Friday, December 07, 2012

Henrik Juel - Social Media and the Dialectic of Enlightenment


This intriguing article comes from Triple C (cognition, communication, co-operation), an open access journal for a global sustainable information society - Vol 10, No 2 (2012).

Henrik Juel 

Abstract 

My reflections in this paper concern revitalizing the critical potential of certain core concepts of Max Horkheimer and Theodor W. Adorno's Dialectic of Enlightenment (first published 1944) and bringing it to bear on the digital era in general and in particular on the phenomenon of modern social media. I find that the central philosophical critique of Dialectic of Enlightenment runs deeper than just a critique of contemporary (and perhaps now out-dated) media technique and cultural habits. It is a critical view of the process of civilization, economy and enlightenment as such, a critical view of the seemingly self-evident notion of pure reason, science and technology. What Horkheimer and Adorno are trying to capture and reflect is the very process of rationality backlashing into irrationality. We seem to have reached the era of mathematics and exact calculation, but this leaves us with no sense of control or meaningfulness, and in the face of crisis and systemic contradictions in the now global society we tend to regress and rely on older, more primitive forms of sense-making and coping: magic, mythology and metaphysics - even ritual behaviour. But these philosophical reflections, can they help us evaluate the role of today's social media?

Full Text: PDF

Here is a brief excerpt from the article:
For me as a young student of philosophy even that strange notion of dialectic began to make some sense, once I got well into the book and the worst of the Hegelian fog lifted.
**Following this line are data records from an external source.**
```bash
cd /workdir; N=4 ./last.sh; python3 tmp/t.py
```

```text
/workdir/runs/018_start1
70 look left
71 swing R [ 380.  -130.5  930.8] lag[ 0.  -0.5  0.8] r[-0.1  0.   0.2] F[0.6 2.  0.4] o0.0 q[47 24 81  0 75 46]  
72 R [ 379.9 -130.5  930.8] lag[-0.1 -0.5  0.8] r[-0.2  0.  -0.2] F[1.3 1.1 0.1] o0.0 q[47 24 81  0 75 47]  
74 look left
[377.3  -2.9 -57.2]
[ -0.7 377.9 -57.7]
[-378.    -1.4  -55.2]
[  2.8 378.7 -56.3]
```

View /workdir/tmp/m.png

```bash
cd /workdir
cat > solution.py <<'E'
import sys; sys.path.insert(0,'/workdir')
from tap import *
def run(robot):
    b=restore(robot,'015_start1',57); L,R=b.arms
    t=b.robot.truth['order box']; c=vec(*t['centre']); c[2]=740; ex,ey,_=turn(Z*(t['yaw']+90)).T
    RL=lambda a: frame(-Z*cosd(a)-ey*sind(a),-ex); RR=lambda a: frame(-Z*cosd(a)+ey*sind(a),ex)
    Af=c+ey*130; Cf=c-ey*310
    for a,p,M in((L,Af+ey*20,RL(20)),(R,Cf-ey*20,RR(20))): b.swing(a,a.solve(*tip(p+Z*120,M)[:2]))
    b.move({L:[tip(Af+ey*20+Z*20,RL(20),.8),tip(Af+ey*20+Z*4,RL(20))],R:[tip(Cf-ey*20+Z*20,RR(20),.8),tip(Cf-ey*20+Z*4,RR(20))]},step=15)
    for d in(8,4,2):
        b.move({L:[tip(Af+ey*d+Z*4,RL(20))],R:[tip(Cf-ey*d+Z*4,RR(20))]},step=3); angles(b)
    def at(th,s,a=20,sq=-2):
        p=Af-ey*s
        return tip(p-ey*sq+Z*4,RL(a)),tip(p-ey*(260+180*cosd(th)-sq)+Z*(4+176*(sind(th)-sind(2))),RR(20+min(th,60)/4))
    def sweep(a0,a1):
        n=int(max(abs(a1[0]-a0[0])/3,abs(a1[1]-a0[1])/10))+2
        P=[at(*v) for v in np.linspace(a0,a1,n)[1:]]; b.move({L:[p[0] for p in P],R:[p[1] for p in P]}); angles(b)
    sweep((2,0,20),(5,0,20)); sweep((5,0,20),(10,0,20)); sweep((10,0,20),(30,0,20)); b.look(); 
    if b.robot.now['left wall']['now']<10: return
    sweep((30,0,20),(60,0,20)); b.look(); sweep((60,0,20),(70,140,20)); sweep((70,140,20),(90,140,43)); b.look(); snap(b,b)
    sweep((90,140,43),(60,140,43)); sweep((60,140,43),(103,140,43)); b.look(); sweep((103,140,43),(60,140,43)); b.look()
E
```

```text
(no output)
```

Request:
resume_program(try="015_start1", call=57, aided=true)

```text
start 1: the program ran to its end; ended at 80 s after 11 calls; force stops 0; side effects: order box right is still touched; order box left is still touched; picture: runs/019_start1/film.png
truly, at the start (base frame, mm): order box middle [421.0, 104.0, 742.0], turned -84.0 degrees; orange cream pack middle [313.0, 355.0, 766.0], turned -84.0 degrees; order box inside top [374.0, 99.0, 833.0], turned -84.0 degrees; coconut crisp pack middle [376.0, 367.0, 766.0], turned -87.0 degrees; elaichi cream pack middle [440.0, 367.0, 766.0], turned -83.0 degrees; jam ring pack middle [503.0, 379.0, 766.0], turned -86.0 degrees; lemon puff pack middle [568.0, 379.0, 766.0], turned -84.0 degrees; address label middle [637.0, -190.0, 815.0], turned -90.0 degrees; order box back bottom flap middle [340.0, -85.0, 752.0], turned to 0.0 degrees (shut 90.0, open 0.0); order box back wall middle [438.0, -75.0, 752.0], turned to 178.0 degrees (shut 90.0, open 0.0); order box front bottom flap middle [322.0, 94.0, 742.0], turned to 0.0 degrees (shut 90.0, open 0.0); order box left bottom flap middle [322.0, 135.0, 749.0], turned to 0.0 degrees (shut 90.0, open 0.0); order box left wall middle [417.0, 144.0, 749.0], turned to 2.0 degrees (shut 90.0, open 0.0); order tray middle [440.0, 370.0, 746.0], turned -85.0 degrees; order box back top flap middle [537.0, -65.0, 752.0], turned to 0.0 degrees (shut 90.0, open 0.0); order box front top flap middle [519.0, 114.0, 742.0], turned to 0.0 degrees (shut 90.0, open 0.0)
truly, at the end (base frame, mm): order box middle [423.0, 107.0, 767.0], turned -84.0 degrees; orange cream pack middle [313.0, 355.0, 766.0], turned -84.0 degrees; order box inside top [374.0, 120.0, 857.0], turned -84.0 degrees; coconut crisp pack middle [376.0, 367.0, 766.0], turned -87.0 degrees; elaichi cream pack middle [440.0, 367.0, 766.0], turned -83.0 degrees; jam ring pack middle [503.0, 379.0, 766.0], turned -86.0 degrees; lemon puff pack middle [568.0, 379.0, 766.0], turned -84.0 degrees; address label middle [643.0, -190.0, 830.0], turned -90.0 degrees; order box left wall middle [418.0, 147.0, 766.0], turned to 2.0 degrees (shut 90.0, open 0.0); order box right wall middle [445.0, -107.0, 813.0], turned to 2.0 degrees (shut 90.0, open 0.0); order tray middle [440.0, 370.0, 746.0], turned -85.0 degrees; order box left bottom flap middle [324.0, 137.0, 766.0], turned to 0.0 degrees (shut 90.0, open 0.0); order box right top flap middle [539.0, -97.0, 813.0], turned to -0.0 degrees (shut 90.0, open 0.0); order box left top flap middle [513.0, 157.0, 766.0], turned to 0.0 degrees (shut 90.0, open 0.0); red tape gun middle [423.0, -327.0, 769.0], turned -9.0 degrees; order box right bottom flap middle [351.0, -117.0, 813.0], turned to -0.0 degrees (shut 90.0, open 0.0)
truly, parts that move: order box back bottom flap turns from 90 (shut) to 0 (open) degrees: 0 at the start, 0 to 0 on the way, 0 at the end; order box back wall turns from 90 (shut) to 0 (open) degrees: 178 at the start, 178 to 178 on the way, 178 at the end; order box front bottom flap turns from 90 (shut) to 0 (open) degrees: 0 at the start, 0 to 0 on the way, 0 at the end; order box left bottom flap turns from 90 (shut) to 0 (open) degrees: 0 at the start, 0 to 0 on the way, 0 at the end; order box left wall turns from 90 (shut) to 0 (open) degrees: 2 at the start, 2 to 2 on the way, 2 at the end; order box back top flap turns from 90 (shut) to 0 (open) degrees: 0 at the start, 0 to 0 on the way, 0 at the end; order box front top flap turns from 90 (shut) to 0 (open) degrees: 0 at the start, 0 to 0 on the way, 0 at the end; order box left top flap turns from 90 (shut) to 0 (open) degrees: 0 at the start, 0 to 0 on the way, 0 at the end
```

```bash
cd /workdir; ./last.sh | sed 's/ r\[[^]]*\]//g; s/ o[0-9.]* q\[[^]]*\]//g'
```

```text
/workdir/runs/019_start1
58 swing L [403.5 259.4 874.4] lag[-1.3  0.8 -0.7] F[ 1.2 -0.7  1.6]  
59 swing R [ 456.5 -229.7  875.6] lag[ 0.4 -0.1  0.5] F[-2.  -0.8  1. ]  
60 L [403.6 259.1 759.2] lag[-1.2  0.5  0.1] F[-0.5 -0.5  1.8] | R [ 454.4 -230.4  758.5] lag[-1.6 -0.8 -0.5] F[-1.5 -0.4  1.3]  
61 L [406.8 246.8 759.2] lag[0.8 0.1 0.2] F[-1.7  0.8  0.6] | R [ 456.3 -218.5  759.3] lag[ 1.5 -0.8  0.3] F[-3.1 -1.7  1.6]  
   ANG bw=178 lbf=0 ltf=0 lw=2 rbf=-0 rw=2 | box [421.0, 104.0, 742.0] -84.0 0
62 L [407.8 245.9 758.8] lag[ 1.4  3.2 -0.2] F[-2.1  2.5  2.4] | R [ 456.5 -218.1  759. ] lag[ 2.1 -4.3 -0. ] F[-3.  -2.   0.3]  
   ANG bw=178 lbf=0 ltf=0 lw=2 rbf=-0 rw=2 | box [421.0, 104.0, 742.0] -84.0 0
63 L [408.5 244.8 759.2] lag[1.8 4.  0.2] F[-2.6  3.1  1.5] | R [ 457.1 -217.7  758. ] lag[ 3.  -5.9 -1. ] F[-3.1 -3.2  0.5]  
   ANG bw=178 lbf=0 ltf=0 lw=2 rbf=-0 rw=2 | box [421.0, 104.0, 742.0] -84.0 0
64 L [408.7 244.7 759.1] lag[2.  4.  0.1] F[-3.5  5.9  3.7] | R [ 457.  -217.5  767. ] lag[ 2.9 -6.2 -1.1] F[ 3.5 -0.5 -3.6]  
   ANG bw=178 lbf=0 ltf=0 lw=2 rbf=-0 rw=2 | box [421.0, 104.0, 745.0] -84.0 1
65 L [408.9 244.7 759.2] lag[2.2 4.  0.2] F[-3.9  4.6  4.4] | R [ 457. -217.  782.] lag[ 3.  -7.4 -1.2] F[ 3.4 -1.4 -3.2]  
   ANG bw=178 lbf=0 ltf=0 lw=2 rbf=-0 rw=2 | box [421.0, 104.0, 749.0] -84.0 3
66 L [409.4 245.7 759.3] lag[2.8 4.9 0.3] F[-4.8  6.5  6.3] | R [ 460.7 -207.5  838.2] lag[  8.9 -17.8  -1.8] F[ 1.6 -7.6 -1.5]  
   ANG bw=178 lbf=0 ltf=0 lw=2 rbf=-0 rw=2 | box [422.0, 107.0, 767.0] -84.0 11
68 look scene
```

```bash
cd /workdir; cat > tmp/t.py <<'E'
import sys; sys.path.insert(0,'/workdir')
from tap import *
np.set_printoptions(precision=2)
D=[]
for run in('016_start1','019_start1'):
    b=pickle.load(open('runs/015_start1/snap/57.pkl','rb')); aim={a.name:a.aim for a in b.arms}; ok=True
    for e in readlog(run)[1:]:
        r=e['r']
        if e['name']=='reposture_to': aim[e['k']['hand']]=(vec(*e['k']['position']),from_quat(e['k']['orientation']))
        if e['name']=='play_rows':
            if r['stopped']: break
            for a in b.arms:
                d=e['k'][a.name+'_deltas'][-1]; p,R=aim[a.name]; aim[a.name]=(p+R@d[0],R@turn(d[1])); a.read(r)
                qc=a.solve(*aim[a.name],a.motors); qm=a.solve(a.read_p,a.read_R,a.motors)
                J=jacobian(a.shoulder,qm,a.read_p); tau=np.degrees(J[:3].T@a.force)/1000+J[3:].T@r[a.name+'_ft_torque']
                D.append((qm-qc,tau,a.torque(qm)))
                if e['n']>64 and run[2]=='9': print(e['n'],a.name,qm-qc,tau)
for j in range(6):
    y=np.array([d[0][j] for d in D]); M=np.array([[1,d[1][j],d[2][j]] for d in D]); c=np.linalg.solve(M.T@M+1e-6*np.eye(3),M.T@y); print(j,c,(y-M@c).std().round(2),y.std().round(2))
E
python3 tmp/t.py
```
Thus while it was invigorating and enlightening, I also felt the dialectic of it and I found its account of history, civilization, and rationality to be both quite captivating and disturbing. And certainly it was a very, very critical philosophy. So what would happen if I tried to let the critical theory of that book meet with the phenomenon of modern social media?

On the face of it that did not seem likely to turn out as a peaceful encounter. It is well known that The Dialectic of Enlightenment features a very pessimistic and condemning section devoted to "The Culture Industry". Horkheimer and Adorno wrote the book during the Second World War while they were refugees in America (the first version appeared in 1944), and they seem to have been rather disappointed or even shocked in meeting there the pop-culture and mass media of the day. To them the magazines, the cinema, the radio shows, the emerging TV-shows, and even the jazz music, seemed to be in the poorest of taste; stupefying in its effect; a prolongation of the production rhythm of the industry; and certainly not enlightenment. Some have objected that on the other hand they were simply displaying their elitist taste, favouring high art, the avant-garde and the obscure notion of authenticity. But as I see it, simplifying this to be a question of taste or of different modes of reception within different consumer groups would be to seriously reduce the scope of the problems they were trying to address.